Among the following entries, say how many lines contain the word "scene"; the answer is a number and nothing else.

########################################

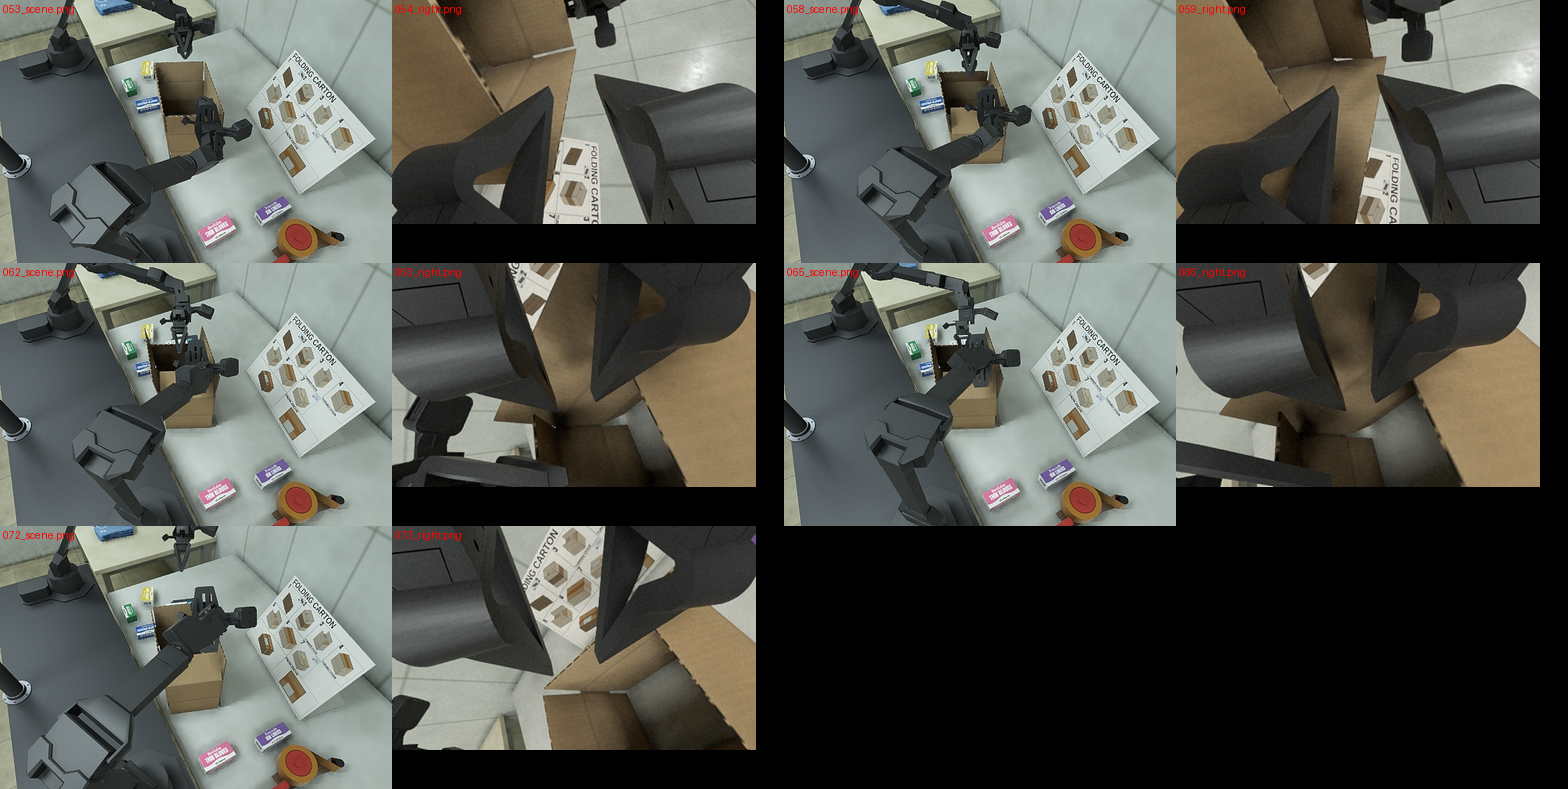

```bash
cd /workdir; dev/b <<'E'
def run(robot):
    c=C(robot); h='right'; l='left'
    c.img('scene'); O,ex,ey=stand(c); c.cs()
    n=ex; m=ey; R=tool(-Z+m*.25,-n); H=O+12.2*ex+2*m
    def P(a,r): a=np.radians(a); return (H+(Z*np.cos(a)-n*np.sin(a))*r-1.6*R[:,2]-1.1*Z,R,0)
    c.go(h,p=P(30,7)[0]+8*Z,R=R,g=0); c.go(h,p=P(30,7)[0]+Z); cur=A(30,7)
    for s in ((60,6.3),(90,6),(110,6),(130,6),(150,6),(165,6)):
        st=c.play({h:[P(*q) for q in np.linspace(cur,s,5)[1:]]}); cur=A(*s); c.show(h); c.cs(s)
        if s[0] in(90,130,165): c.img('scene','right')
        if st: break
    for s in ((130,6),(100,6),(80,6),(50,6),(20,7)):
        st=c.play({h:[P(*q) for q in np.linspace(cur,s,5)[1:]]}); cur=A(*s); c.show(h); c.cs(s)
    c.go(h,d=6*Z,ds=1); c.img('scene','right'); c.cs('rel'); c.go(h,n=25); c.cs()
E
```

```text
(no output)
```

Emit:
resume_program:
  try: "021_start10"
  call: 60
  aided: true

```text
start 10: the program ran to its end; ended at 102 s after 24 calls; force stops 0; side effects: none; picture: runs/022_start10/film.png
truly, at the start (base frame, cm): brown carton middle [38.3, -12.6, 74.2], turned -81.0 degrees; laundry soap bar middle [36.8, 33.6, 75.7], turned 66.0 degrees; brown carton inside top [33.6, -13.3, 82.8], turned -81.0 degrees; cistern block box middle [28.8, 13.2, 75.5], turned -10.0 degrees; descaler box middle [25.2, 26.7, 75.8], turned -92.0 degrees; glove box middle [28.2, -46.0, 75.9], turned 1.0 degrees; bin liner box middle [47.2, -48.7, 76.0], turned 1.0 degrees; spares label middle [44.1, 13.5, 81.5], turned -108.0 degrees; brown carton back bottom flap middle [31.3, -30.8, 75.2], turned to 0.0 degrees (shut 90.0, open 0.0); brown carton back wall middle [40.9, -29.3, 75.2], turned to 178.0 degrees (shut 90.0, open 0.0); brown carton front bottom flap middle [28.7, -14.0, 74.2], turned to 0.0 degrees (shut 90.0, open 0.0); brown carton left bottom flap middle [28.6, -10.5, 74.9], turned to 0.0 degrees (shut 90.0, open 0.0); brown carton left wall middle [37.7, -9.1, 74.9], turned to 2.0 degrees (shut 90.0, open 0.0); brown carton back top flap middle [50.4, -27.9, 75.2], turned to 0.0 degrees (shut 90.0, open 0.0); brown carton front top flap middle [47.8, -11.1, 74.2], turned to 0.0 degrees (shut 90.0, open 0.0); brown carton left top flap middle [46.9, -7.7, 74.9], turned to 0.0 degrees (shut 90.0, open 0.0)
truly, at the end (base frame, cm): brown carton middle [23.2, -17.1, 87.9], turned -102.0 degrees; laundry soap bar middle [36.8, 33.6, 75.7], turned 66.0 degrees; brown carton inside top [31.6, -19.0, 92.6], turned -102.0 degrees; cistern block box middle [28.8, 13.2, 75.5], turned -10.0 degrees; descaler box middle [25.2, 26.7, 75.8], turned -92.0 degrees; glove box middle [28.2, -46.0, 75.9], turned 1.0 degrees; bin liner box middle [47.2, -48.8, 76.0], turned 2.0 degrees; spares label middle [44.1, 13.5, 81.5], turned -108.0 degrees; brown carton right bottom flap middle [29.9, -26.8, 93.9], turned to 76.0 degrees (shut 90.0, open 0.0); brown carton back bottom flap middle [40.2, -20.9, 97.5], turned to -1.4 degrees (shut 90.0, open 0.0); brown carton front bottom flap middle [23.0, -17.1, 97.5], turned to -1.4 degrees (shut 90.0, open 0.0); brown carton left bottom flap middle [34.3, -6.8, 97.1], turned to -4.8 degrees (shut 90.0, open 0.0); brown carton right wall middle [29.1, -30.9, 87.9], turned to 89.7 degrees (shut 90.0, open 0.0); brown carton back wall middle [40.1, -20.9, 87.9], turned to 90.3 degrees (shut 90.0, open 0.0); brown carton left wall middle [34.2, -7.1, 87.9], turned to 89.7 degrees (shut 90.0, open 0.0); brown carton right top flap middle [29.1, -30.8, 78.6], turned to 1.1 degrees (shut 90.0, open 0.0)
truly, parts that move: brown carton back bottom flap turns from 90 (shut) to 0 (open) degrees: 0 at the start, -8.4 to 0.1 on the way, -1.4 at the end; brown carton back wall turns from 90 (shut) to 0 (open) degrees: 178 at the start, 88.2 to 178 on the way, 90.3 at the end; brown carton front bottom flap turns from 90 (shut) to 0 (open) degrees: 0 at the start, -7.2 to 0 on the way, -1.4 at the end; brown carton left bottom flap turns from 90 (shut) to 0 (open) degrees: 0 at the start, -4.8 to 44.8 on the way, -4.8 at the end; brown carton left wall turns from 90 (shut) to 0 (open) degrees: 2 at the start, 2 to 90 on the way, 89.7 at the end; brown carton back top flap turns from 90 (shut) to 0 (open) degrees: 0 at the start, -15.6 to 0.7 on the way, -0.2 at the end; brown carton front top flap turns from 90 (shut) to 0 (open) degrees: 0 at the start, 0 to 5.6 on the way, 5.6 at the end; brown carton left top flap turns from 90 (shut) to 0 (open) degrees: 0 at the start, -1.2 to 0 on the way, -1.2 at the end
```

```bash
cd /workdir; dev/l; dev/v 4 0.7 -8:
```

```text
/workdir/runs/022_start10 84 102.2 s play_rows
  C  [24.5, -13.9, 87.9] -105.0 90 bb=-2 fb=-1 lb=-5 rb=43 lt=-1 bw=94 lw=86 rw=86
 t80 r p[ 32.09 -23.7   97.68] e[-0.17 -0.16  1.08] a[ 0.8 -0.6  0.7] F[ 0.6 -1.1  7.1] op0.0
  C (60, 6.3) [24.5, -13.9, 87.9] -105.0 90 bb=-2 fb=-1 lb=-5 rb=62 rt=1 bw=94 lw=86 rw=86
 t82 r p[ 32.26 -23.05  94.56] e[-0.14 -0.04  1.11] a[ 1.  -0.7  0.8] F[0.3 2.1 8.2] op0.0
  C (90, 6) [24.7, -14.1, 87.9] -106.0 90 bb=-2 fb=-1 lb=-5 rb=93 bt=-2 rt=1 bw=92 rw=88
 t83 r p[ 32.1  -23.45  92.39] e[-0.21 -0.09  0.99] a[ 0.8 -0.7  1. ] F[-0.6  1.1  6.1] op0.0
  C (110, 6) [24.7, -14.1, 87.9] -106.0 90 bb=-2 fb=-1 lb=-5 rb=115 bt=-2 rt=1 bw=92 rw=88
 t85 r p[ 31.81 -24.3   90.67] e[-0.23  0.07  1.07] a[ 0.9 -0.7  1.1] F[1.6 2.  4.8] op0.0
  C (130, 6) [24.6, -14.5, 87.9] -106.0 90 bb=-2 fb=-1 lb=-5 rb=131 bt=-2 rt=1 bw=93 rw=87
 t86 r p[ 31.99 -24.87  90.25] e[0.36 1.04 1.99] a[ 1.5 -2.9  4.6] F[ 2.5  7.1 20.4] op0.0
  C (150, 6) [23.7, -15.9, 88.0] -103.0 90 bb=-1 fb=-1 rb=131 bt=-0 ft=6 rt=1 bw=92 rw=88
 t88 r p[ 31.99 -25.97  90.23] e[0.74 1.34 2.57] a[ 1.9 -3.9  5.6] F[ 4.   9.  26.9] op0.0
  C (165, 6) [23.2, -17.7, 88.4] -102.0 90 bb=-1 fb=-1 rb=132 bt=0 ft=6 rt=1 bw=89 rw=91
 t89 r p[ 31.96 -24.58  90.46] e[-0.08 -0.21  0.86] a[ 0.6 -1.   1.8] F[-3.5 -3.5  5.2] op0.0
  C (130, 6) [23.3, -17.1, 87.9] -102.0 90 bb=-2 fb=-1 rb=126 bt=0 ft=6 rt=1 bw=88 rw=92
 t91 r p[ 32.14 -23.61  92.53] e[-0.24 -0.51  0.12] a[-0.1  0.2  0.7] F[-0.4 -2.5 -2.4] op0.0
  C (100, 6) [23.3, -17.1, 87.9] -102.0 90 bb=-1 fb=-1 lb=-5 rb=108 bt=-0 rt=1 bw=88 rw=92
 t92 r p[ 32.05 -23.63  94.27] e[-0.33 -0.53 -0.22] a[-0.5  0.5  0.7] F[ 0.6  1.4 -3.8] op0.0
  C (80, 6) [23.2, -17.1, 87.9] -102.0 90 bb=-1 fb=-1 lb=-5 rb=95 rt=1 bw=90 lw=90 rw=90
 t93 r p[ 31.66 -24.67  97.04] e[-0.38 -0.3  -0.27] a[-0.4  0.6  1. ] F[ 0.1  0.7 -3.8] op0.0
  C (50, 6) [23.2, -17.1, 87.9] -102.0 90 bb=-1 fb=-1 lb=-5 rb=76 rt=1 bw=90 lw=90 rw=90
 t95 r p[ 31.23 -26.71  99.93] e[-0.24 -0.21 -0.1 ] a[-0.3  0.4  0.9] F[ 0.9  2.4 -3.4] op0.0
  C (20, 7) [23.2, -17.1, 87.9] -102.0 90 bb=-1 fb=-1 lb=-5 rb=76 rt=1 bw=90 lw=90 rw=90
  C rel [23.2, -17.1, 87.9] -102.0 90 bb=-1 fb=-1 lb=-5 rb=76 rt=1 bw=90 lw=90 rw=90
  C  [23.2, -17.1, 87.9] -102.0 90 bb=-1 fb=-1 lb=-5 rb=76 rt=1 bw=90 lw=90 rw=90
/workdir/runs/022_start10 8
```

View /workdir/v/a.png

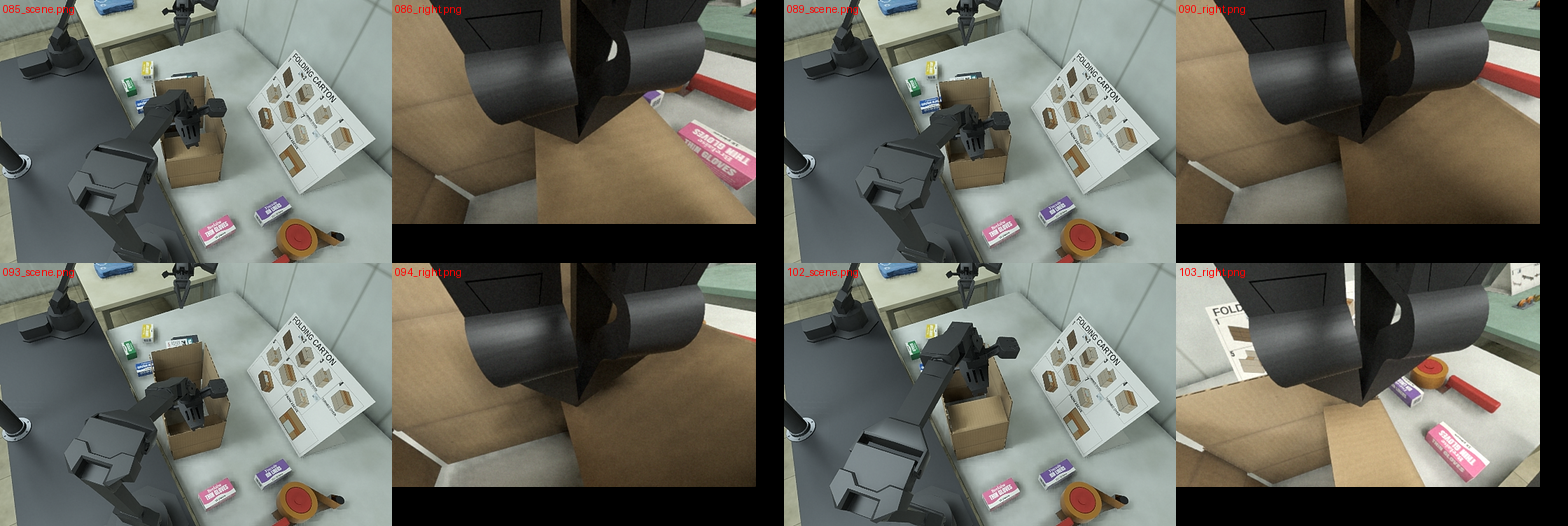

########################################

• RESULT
3